Sadly, some will never grasp that and will live a lifetime of anger about (their own) missed opportunity.

I think it's good to know you did what you could.

I am a bit harsh, but realistic to my two. I say 'I will never see you homeless' (which I can do because neither demonstrate psychopathic or severe MH issues traits. Thank god). But 'We won't be here for ever (we're 58/60 this year!). We can't carry on financing you for ever. This house was the 'school catchment' house. You're 18/20, now. Plan for your futures'.

But I get that a 14/15 year old won't hear this!

Helpmyself · 16/01/2020 21:22

Part of our issue is DS isn’t motivated by anything. Has no career aspirations beyond ‘something to do with football’ and so I don’t really have any carrots to dangle! I will look into Seneca and Pomodoro too.

namechangenumber2 · 16/01/2020 21:26

We have the same issue @Helpmyself . My DS has no idea what he wants to do when he's an adult, so he has nothing to aim for. All he knows is he would hate teaching, that's it! He won't talk about it either which is a pain..

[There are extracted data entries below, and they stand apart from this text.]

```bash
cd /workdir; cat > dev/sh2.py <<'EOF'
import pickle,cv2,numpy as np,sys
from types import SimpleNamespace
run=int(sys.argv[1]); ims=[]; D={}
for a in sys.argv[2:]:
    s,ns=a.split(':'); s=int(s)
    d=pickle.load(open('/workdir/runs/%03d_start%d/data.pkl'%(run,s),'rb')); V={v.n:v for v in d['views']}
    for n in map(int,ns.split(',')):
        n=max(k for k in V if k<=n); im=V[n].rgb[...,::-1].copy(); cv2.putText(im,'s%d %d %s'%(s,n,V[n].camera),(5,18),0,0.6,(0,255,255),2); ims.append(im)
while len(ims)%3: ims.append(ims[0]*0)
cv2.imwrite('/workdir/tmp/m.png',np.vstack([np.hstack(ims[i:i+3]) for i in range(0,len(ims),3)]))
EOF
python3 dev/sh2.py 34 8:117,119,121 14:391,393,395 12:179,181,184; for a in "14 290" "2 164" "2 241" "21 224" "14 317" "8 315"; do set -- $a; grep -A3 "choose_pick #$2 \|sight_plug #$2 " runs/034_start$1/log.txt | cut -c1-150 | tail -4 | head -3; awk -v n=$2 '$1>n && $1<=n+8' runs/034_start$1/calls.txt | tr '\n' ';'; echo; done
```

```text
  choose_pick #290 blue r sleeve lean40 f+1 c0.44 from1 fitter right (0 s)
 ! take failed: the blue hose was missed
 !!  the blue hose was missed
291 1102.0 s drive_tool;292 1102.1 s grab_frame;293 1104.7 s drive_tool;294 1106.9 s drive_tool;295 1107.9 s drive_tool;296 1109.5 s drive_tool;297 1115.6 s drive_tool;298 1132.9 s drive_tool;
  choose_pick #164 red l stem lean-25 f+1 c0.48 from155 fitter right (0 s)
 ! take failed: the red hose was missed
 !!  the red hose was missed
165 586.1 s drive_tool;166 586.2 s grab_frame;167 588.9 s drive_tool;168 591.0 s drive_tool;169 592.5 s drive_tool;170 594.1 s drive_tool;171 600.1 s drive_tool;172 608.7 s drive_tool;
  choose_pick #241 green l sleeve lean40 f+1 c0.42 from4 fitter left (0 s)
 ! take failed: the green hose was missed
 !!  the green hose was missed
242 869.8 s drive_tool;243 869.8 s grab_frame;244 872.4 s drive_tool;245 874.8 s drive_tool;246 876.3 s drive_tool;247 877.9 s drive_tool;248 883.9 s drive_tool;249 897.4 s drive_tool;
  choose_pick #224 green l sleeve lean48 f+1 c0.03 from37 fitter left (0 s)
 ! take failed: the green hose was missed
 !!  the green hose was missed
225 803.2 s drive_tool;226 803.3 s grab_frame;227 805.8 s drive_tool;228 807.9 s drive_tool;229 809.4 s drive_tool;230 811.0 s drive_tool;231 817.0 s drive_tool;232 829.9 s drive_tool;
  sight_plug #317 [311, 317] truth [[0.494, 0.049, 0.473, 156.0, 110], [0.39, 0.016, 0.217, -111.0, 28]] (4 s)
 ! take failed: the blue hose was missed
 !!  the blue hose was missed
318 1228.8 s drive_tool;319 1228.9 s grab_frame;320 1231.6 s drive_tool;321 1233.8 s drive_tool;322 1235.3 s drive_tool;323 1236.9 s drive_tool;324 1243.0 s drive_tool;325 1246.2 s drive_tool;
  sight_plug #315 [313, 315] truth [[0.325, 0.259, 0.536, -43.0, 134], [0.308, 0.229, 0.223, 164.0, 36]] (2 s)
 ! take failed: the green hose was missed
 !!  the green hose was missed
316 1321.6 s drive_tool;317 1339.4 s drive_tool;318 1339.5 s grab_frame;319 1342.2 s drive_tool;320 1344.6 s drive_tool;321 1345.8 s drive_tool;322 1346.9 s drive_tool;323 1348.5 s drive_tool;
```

VirginiaCreeper · 17/01/2020 13:49

It's very much easier with a child who has an ambition career wise. Mine never did. In fact DC2 who graduated with a science first from a top uni last summer still doesn't really know what they want to do long term.
Parents with motivated DC have no idea how hard it is to cajole and coax the idle.
I stand by what I said above, and as others have said, I think it's good to know you did what you could. I could never stand by and watch them fail as a "lesson".